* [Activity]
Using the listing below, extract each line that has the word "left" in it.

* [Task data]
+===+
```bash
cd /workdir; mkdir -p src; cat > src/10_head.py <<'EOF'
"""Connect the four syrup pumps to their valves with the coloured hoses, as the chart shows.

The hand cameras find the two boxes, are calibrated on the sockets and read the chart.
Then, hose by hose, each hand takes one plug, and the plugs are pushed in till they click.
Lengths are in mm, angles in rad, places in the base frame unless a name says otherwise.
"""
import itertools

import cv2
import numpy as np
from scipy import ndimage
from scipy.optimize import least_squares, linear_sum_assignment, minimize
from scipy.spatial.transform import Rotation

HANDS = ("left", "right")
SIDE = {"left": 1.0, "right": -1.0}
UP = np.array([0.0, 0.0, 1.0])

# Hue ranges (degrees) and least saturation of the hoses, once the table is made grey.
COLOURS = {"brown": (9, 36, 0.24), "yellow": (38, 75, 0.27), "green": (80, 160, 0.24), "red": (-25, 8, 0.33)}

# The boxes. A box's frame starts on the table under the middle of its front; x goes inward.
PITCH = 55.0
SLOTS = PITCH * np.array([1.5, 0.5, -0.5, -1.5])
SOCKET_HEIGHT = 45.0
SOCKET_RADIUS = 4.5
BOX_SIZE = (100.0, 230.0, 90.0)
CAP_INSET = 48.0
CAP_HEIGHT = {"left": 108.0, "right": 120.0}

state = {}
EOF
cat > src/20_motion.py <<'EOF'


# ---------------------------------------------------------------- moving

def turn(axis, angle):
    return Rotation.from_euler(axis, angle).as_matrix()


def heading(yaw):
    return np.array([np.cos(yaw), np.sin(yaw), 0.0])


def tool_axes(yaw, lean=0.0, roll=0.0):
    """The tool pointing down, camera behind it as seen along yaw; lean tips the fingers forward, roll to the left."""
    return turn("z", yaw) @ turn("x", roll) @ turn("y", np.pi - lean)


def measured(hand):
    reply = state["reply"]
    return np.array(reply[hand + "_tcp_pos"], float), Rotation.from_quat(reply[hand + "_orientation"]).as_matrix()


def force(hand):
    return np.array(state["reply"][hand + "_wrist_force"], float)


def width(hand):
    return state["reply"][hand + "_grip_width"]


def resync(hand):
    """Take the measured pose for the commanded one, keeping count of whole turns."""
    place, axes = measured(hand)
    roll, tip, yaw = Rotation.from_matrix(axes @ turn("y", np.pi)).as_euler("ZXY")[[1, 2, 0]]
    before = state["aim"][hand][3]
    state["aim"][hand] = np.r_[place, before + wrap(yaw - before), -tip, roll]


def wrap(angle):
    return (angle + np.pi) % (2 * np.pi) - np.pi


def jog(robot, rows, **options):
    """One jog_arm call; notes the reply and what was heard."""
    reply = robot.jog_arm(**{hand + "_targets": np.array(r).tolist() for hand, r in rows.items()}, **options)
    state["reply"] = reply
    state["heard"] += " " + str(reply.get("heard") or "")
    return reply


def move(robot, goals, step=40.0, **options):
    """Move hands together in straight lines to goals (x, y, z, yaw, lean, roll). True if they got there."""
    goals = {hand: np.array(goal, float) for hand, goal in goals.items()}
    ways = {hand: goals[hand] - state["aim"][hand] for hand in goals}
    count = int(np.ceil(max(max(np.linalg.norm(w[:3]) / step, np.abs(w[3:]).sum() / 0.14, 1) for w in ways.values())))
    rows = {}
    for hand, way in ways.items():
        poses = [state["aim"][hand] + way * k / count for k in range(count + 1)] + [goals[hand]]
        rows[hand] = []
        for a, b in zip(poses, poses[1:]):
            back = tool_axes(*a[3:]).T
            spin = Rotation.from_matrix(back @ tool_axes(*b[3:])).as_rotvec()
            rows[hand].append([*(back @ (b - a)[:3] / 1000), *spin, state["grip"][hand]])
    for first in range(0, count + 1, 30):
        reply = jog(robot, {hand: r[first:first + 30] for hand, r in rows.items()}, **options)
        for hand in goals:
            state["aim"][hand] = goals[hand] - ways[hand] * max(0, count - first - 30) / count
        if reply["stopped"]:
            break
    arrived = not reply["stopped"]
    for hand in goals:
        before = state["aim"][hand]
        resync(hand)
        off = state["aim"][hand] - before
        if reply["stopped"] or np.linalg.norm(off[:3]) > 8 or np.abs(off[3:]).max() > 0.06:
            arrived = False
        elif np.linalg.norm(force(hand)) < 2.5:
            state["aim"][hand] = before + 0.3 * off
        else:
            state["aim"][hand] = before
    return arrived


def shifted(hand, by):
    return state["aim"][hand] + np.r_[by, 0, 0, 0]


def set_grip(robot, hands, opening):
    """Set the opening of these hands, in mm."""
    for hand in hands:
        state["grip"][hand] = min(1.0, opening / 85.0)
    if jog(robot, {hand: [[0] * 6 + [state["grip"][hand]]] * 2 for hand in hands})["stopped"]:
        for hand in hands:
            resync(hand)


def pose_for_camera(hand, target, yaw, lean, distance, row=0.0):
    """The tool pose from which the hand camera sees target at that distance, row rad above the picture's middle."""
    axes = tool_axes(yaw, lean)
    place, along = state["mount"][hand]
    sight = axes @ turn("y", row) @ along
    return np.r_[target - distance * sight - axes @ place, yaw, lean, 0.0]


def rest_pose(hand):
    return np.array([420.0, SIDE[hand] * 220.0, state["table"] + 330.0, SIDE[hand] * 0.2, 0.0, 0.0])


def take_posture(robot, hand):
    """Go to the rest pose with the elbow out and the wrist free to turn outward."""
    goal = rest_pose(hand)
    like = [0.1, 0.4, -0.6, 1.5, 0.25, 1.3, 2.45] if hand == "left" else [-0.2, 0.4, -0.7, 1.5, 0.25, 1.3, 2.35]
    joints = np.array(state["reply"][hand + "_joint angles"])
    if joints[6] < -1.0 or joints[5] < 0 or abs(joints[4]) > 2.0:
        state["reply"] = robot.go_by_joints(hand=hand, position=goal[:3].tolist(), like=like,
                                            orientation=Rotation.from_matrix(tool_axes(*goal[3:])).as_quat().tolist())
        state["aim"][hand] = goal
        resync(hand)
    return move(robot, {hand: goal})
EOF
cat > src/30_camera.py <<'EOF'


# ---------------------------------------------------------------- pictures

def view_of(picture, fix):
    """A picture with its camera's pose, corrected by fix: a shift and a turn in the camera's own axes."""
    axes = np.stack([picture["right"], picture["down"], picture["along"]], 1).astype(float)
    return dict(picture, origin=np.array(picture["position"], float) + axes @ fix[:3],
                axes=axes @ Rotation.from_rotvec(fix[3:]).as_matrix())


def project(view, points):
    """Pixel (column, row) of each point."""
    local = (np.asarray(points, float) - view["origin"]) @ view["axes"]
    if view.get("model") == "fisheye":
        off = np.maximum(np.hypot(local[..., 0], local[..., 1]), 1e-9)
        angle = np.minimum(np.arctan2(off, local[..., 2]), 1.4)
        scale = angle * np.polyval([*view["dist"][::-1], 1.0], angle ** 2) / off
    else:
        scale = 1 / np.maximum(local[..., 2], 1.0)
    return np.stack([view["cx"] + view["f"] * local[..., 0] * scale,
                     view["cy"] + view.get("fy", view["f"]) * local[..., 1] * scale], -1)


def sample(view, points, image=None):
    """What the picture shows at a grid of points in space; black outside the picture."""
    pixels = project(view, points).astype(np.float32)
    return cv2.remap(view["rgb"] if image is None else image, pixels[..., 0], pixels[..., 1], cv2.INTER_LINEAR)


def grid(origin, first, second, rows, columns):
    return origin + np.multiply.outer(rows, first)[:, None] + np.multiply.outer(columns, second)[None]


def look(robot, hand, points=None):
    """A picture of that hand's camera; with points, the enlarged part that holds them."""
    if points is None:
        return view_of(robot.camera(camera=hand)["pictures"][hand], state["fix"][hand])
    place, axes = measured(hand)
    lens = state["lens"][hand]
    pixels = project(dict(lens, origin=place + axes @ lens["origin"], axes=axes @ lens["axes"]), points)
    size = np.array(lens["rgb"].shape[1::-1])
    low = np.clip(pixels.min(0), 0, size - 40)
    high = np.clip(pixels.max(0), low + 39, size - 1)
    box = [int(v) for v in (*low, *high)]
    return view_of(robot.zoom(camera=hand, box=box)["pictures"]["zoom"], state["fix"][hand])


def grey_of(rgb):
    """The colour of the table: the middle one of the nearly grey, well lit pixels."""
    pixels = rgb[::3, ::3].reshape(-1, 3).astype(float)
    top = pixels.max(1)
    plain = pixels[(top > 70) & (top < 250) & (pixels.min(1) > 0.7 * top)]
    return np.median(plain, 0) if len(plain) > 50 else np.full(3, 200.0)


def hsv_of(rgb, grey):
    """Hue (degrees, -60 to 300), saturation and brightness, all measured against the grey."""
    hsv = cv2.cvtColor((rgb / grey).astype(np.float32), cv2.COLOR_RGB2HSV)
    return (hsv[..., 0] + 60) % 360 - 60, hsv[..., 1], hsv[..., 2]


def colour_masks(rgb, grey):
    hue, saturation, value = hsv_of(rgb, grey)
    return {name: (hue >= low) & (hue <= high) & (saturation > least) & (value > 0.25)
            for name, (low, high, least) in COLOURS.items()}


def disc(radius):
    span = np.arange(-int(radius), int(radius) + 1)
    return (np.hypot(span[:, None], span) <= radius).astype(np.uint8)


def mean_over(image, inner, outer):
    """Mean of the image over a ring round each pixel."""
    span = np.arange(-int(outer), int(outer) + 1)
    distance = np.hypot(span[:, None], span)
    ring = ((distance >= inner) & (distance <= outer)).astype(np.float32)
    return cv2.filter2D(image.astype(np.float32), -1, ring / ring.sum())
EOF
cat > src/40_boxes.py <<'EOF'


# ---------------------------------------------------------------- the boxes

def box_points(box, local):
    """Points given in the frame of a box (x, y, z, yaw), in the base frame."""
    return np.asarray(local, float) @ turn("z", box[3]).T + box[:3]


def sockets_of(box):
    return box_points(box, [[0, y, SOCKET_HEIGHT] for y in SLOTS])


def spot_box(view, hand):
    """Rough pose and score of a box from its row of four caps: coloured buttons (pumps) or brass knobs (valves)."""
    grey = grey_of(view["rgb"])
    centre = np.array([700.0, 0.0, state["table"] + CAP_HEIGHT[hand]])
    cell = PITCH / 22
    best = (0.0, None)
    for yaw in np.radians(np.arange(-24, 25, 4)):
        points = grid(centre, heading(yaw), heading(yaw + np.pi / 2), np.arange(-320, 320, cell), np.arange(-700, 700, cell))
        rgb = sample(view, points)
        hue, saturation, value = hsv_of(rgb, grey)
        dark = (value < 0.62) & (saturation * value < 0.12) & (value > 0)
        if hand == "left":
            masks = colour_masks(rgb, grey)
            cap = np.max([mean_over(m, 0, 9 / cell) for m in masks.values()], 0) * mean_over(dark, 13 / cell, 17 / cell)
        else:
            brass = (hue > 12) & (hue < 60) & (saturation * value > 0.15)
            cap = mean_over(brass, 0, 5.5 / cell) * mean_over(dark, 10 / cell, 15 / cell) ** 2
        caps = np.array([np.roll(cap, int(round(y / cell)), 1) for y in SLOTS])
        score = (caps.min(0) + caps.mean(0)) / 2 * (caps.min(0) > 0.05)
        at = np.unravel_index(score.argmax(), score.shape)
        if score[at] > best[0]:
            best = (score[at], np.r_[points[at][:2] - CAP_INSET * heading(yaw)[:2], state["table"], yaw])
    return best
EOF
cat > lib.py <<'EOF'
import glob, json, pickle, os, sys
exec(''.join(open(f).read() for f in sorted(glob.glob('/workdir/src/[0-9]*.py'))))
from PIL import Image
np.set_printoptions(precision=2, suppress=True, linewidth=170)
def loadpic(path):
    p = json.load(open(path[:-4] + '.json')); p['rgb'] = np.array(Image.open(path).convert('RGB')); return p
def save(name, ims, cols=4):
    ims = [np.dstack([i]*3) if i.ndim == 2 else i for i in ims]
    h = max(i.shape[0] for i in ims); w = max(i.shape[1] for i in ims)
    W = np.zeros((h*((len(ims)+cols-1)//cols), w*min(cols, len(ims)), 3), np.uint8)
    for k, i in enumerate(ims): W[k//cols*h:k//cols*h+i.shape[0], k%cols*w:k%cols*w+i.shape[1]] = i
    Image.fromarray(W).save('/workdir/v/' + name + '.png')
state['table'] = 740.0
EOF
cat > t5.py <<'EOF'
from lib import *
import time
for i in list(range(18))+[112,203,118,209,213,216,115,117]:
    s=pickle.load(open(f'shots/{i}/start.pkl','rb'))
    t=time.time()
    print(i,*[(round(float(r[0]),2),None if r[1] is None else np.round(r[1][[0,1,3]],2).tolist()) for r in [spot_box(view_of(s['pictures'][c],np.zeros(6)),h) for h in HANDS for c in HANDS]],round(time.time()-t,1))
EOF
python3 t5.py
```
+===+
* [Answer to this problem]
HANDS = ("left", "right")
SIDE = {"left": 1.0, "right": -1.0}
CAP_HEIGHT = {"left": 108.0, "right": 120.0}
    """The tool pointing down, camera behind it as seen along yaw; lean tips the fingers forward, roll to the left."""
    like = [0.1, 0.4, -0.6, 1.5, 0.25, 1.3, 2.45] if hand == "left" else [-0.2, 0.4, -0.7, 1.5, 0.25, 1.3, 2.35]
        if hand == "left":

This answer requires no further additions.